Notre Seigneur Jésus Christ par l’union de sa nature humaine avec sa nature divine, par l’union de sa volonté humaine à sa volonté divine, vient d’abord nous montrer l’exemple d´une vie vraiment riche, deuxièmement il nous gagne les grâces pour le suivre. Je vous entends encore mes bien chers frères me faire une dernière objection : « Notre Seigneur, pourtant, au jardin des oliviers, demande à son père que ce calice s’éloigne loin de lui ». Saint Thomas bien entendu va étudier profondément cette objection. Il dit qu’il s’agit à de la sensibilité, du désir sensible, puisque Notre Seigneur est homme. Et, nous l’avons vu la dernière fois, sa nature refuse naturellement la souffrance, il n’y a pas de problème en cela. Il y aurait un problème si le refus de cette souffrance prenait le pas sur la volonté, ou n’était pas soumis à la volonté. Or, nous voyons au contraire que non seulement la volonté humaine du Christ se soumet pleinement a la volonté divine : « Père que votre volonté soit faite, la vôtre et pas la mienne », mais que Notre Seigneur laisse à sa sensibilité son opération précisément parce qu’il veut souffrir, tout en maîtrisant cette souffrance pour mourir au moment où il l’a décidé, ni plus tôt, ni plus tard.

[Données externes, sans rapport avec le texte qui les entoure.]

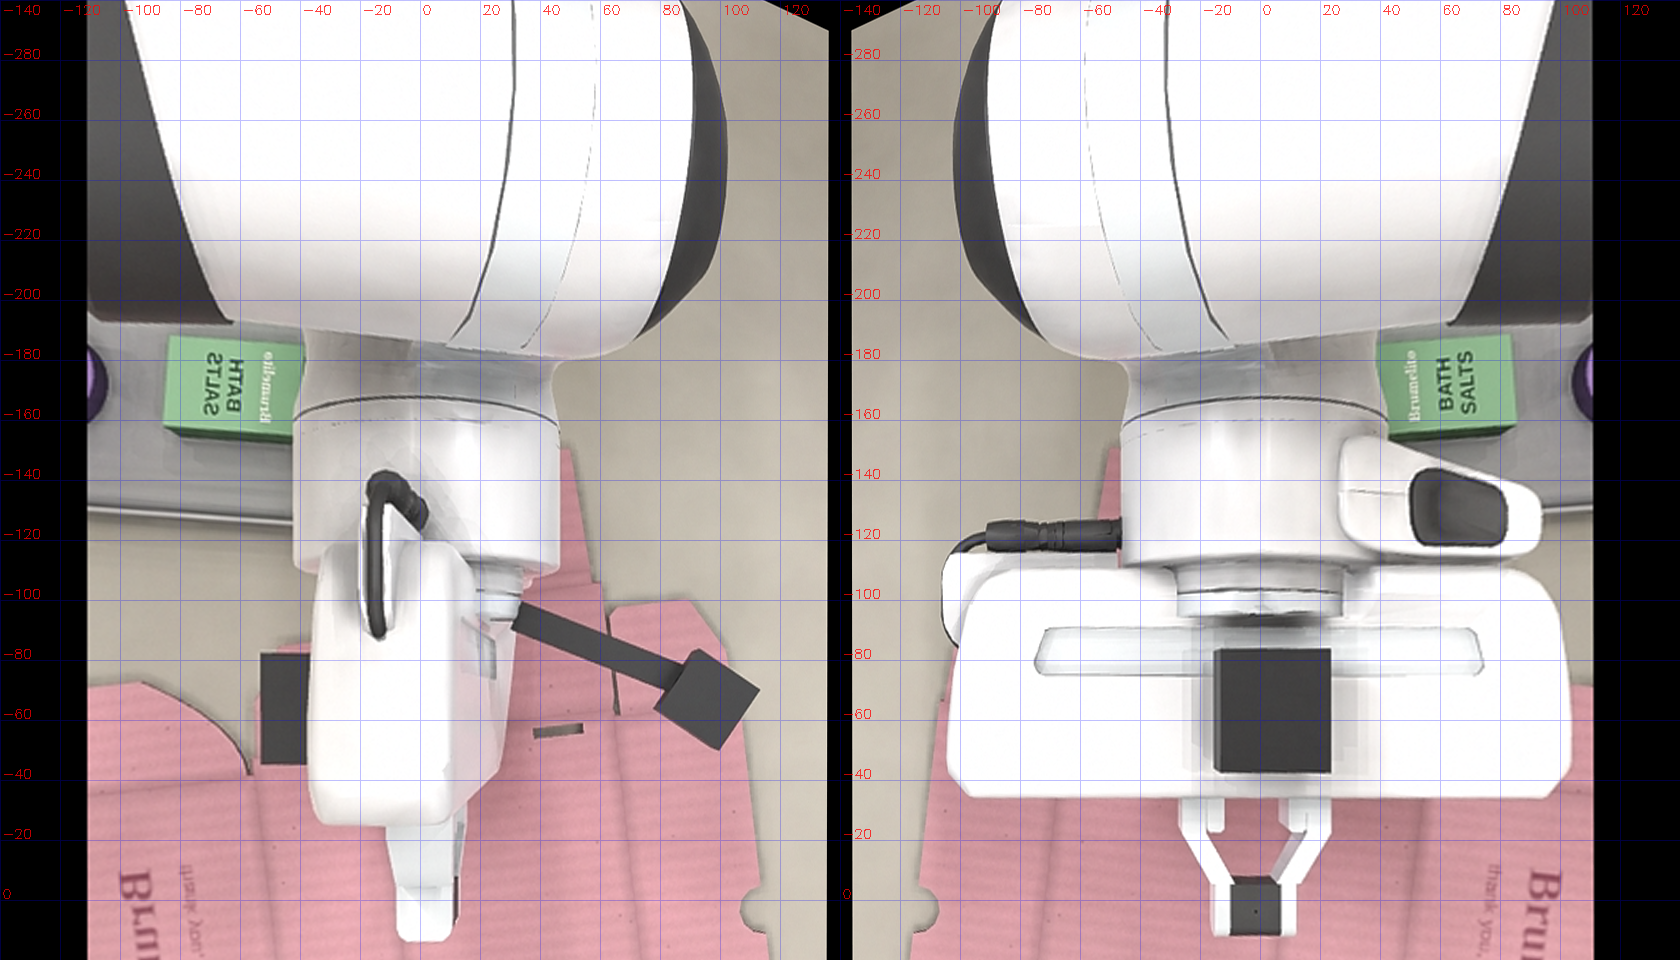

Mes bien chers frères et vous les jeunes qui m´écoutez, ce que je viens de vous dire est absolument capital. Un homme se définit par sa liberté et la liberté se définit par la dépendance. S’il y a des adolescents qui m’écoutent, apprenez mes chers amis à être libres en étant dépendants. Dimanche prochain je vous ferai un sermon sur l’adolescence, comment on apprend à être libre en étant dépendant, mais je vous ai déjà au moins donné la clé. Il est évident qu´après Notre Seigneur Jésus-Christ le modèle le plus parfait est Très Sainte Vierge, invoquez-la, demandez-lui de vous donner cette soumission libre et cette liberté dans la soumission.
Au nom du père et du fils et du Saint-Esprit ainsi soit-il.